Defendant, having been sentenced to probation only on the charges related to MDPV, argues that the trial court erred in denying his motion to dismiss the charges that he possessed with intent to manufacture, sell or deliver MDPV, and that he sold or delivered MDPV on 24 January and 31 January 2012. Specifically, defendant contends that because the evidence was insufficient to establish he knowingly sold and delivered a controlled substance, the trial court erred in failing to dismiss the charges against him. We disagree.

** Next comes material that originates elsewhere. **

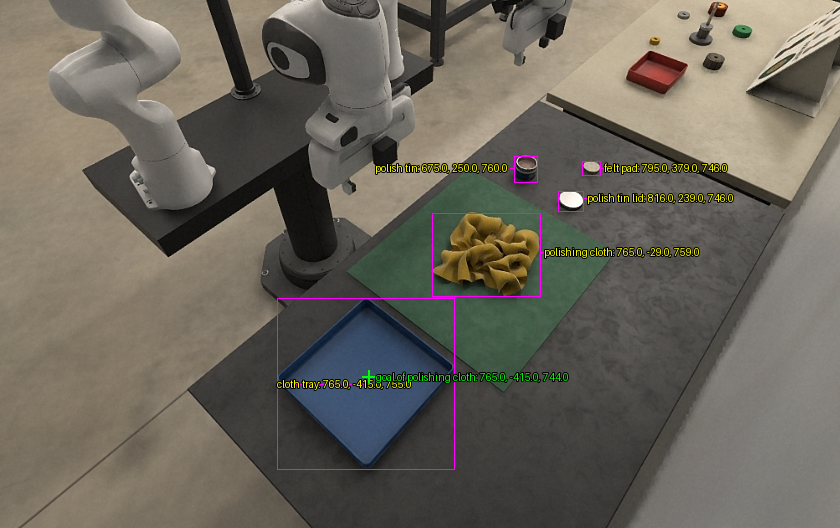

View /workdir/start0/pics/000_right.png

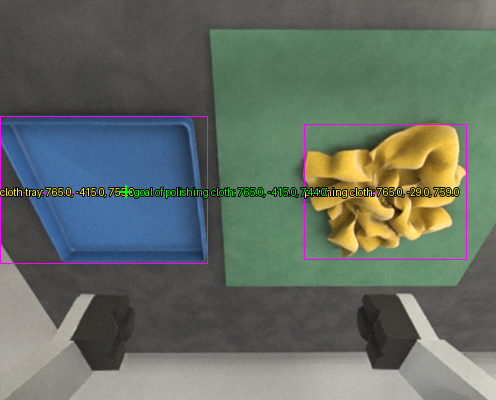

When ruling on a motion to dismiss for insufficient evidence, the trial court must consider the evidence in the light most favorable to the State, drawing all reasonable inferences in the State's favor. Any contradictions or conflicts in the evidence are resolved in favor of the State, and evidence unfavorable to the State is not considered. The trial court must decide only whether there is substantial evidence of each essential element of the offense charged and of the defendant's being the perpetrator of the offense.

State v. Chillo, 208 N.C.App. 541, 545, 705 S.E.2d 394, 397 (2010) (quoting State v. Miller, 363 N.C. 96, 98–99, 678 S.E.2d 592, 594 (2009)). “Substantial evidence is such relevant evidence as a reasonable mind might accept as adequate to support a conclusion.” State v. Nettles, 170 N.C.App. 100, 103, 612 S.E .2d 172, 174 (2005) (citation and quotations omitted). “We review the denial of a motion to dismiss for insufficient evidence de novo.” State v. Woodard, 210 N.C.App. 725, 730, 709 S.E.2d 430, 434 (2011) (citation omitted).

“Except as authorized by [the North Carolina Controlled Substances Act, codified within Chapter 90, Article 5 of our General Statutes], it is unlawful for any person: (1) To manufacture, sell or deliver, or possess with intent to manufacture, sell or deliver, a controlled substance[.]” N.C. Gen.Stat. § 90–95(a)(1) (2013); see also State v. Moore, 327 N.C. 378, 381, 395 S.E.2d 124, 126 (1990) (“[T]he language of N.C.G.S. § 90–95(a)(1) creates three offenses: (1) manufacture of a controlled substance, (2) transfer of a controlled substance by sale or delivery, and (3) possession with intent to manufacture, sell or deliver a controlled substance.”). “It is well-established that there are two essential elements of this charge: possession and intent.” State v. Turner, ––– N.C.App. ––––, ––––, 765 S.E.2d 77, 81 (2014), review denied, ––– N.C. ––––, 768 S.E.2d 563 (2015).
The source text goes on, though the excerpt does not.